Step 3: Transform each right-angled triangle into a rectangle
Cut along the perpendicular bisector of one of the legs (not the hypotenuse). Attach the cut-off triangle to the remaining
trapezoid to form a rectangle.
Step 4: Transform all rectangles so that one of their sides is "roughly" equal
Say the area of our polygon is l^2, then we want to ensure all triangles have a side with a length between l and 2l. We can
achieve that by cutting our rectangles in half along the shorter (or longer) side and rearranging the pieces. Repeating this
process a number of times will give us the desired length for one of the sides.
Step 5: Transform all rectangles so that one of their sides has length l
Place the rectangle so that its top and bottom side has the length between l and 2*l.

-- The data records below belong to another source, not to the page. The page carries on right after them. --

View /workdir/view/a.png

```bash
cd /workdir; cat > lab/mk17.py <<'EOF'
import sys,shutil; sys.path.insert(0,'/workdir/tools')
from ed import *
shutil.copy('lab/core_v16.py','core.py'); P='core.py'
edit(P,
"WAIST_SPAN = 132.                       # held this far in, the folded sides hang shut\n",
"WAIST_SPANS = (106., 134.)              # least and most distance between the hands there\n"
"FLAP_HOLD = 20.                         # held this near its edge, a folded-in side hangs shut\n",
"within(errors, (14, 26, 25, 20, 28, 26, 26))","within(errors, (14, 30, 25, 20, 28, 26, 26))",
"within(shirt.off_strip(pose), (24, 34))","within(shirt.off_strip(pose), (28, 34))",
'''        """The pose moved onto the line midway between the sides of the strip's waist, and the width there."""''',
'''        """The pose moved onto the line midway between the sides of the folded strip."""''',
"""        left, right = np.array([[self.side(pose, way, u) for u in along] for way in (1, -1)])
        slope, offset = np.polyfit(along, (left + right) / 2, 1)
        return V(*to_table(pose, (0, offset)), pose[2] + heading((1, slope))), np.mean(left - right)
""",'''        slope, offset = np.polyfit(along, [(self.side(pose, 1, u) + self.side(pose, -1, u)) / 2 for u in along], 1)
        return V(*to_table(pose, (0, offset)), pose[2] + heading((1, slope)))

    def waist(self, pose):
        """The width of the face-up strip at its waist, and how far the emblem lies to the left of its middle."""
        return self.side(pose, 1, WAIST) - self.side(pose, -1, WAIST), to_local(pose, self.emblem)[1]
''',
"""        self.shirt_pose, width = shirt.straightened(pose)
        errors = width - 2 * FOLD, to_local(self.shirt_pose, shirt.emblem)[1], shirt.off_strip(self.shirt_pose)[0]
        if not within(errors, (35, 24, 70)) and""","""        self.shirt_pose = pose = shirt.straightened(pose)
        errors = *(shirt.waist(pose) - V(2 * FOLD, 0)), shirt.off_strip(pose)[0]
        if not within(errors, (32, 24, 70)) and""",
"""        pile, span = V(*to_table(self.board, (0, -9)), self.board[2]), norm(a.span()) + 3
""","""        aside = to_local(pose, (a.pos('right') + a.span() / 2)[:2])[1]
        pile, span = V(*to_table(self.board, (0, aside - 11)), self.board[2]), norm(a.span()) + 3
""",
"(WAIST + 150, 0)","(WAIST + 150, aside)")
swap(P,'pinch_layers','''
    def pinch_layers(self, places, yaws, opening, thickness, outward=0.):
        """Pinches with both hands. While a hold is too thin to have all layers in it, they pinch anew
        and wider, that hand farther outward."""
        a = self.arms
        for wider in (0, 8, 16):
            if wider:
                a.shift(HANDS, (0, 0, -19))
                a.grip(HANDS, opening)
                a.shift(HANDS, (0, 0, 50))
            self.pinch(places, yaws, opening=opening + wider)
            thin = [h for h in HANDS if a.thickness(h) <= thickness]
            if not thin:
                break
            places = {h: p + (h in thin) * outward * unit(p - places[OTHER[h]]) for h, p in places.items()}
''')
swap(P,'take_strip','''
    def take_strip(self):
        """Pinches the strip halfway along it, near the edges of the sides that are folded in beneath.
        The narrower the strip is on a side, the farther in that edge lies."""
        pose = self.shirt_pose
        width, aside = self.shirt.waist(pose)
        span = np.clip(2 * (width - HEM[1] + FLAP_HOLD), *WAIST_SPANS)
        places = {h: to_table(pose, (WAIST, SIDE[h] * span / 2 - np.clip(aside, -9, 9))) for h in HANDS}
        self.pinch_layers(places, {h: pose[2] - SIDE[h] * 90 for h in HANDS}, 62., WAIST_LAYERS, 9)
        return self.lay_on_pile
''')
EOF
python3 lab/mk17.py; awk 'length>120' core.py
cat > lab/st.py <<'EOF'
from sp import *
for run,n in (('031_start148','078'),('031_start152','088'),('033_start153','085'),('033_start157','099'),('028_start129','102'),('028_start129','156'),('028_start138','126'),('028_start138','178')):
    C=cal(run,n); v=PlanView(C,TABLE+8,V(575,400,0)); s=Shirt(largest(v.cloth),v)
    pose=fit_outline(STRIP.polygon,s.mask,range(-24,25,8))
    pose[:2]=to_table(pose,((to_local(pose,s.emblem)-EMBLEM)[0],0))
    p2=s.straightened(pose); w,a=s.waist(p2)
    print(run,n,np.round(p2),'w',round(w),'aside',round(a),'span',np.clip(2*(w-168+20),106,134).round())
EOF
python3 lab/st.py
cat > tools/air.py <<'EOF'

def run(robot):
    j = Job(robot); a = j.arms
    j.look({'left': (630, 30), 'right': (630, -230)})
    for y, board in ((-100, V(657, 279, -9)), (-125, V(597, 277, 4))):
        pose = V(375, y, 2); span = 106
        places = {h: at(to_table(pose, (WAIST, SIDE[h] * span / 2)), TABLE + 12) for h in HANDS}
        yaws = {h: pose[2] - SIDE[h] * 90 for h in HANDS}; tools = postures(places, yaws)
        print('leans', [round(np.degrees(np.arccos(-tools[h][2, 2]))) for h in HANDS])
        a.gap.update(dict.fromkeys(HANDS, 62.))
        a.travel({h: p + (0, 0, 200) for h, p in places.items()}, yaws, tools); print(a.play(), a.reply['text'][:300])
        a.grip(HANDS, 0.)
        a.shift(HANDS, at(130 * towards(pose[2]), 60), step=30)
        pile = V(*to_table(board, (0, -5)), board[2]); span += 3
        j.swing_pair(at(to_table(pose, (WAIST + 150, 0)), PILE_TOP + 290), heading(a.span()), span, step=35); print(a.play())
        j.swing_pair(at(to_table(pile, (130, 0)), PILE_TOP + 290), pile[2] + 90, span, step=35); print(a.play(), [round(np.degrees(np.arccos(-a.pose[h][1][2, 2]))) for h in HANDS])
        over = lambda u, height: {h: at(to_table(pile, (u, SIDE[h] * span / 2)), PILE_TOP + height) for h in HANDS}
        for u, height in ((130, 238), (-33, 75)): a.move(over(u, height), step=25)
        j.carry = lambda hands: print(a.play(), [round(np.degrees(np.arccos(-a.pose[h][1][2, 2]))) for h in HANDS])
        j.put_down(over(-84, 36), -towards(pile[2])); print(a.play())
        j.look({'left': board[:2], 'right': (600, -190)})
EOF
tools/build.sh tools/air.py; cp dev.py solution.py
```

Now mark the point on the bottom side that is length l from the bottom left point away. From this point, perform a straight cut to the top left point of the rectangle. Now shift the right hand piece up along this diagonal until its right most edge is exactly above the previously marked point. On the top left side a traingle appears and on the bottom right a triangular hole of the same shape appears. Cut the triangle off and
place it into the hole.
Step 6: Stack all rectangles up
We stack them up along the sides with length l. We end up with a l-by-l square.
Step 7: Reverse Steps 1-6 for the target polygon
The steps 1-6 that we performed for our source triangle could be carried out equally for our target polygon. So what we have to do
now, is to cut our square into the exact pieces that it would have been cut into if we had done steps 1-6 for the target
polygon. Now we take these pieces and reverse steps 1-6 (starting with Step 6) for the target polygon. Like this our square becomes the target polygon.
For a slightly different procedure see posts by Art and Bractals.
Of course the above process is quite uneconomical in terms of the number of required cuts. Most likely there is a better generic algorithm to do the trick. Ideas anyone? And certainly for almost all (all?) specific polygon pairs there's a better way to do it.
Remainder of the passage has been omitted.